Ahh indeed thank you for letting me in on whats going on. Yes, that does sound like a pretty quantifiable analysis method to me! Humm can you direct me to more information about the project? Interesting.

I still like the hard evidence bubble Dosimetry could provide. I don't see the polymer development being impossible to recreate. I suppose you could divide a tank in half that you could close around the fusor perhaps acrylic. I just like a direct visible method that could be much cheaper.

Monroe

I know they do it for MRI's and other imaging equipment not for neutrons but x-rays and such. So why not for neutrons?

[Carl Willis]

I'm glad the apparent confusion in this thread got sorted out.

To reiterate / summarize: When it's observed that the neutron field around a fusion apparatus is not symmetric, "anisotropy" (referring to the neutron-producing nuclear reaction) is very low on the list of explanations. According to the well-established measurements and theories pertaining to DD fusion, it's only really a plausible explanation in high-energy accelerator beam experiments, and most notably shows up when there are kinematic constraints on the product angle and energy distributions in some of the source reactions.

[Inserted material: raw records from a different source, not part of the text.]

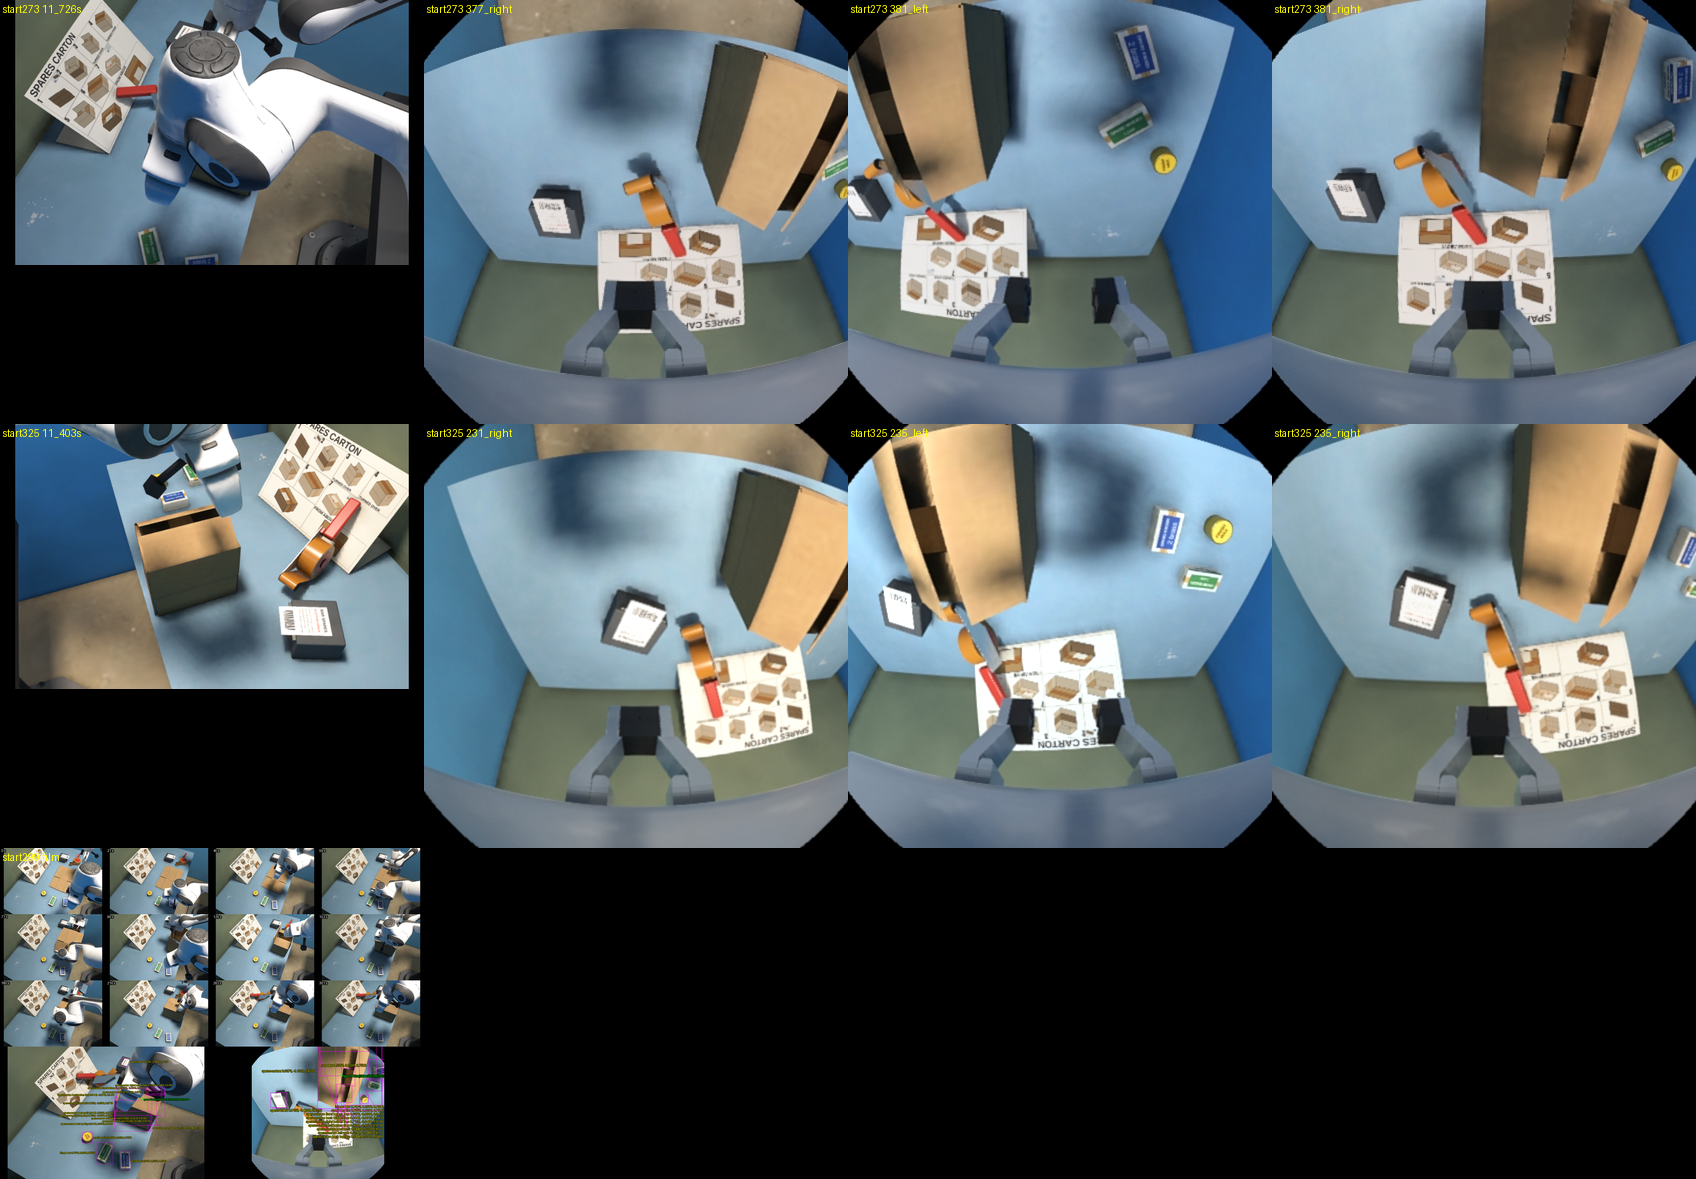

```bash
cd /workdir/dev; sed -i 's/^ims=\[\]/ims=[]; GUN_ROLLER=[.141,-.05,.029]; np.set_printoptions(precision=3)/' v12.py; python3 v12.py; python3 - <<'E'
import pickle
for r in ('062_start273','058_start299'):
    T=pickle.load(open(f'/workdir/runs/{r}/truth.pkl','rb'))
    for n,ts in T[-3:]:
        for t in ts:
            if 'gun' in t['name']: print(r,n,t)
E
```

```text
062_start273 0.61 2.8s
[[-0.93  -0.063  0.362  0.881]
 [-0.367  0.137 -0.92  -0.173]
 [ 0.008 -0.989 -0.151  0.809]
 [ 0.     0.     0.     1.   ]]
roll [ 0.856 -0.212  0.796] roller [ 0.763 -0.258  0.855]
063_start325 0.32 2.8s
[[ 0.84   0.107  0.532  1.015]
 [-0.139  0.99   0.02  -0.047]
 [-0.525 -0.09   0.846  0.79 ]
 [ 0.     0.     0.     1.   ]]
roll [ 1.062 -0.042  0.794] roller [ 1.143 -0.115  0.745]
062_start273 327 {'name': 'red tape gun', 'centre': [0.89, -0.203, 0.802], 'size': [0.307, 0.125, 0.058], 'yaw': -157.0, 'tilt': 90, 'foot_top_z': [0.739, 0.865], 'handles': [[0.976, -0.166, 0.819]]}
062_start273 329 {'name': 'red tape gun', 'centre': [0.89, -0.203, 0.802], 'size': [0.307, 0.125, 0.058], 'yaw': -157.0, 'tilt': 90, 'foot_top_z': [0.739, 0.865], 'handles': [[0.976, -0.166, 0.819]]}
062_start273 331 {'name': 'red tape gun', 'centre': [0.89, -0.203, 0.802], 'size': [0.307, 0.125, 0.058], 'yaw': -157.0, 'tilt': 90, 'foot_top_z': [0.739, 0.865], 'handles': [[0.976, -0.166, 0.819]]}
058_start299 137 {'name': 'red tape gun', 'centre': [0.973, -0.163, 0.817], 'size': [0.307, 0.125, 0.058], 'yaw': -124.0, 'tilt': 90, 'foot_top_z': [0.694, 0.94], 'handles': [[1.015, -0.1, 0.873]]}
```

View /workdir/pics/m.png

Likely causes for apparent neutron field asymmetry in hobby fusion projects are capture and scattering in surrounding materials, asymmetry in the source, inaccurate assumptions about the location of the source, and detector placement issues. All of these have just been competently discussed in this thread, and have been discussed previously. Jon Rosenstiel notably measured differences in the flux from a fusor that I was able to simulate through MCNP modeling of the stainless steel chamber.

Monroe: Carl's and his students' project has been discussed extensively in archived discussions and as soon as you get into those, you'll note he has a website as well. These existing resources should bring you up to speed on their project. I don't think anyone is out to insult you, but you've gotta realize that the credibility of some ideas--such as surrounding a fusor with a drop detector bath--can only be established through actual demonstration. I'm evidently not alone in doubting the practicality of this idea (for many reasons).

-Carl

[Monroe Lee King Jr]

Ok Carl well I'm not there yet. When I get to making neutrons and feel the need for the bubble dosimeter I will find out if it's feasible for me to test. If the polymer turns out to be able to be recreated cheaply I will try it myself. It was a hypothetical solution albeit one I like.

Monroe

Does it take time for the fusor to come to equilibrium before it produces neutrons or can it be pulsed? Held evacuated and then pulsed again? Or does it have to be hot all the time?

[JakeJHecla]

Just to clarify, as someone who had a hand in designing this set of experiments, the hypothesis behind the apparent anisotropy was that we were seeing beam-on-target fusion in the walls, and therefore the field doesn't look like what we would expect from a point source in the poissor. We never suggested or intended to suggest the neutrons emitted from the D(d,n) reaction had a preferred direction! As a next step, I feel that measuring the neutron flux using the fusor assembly with an AmBe (or other) neutron source held where the grid would (with the unit obviously off!) be would be helpful. It would rule out any shielding or reflection issues, as we know in this case that the neutron source can be modeled as a pointlike emitter. If we see deviations from a uniform field consistent with our previous results, it's an external condition and our previous data is an artifact of external conditions. If not, then back to searching for the culprit.

[Richard Hull]

No one has used a fusor successfully in pulse mode and reported back with a fusion "win". However, fusion should be very doable in pulsed mode.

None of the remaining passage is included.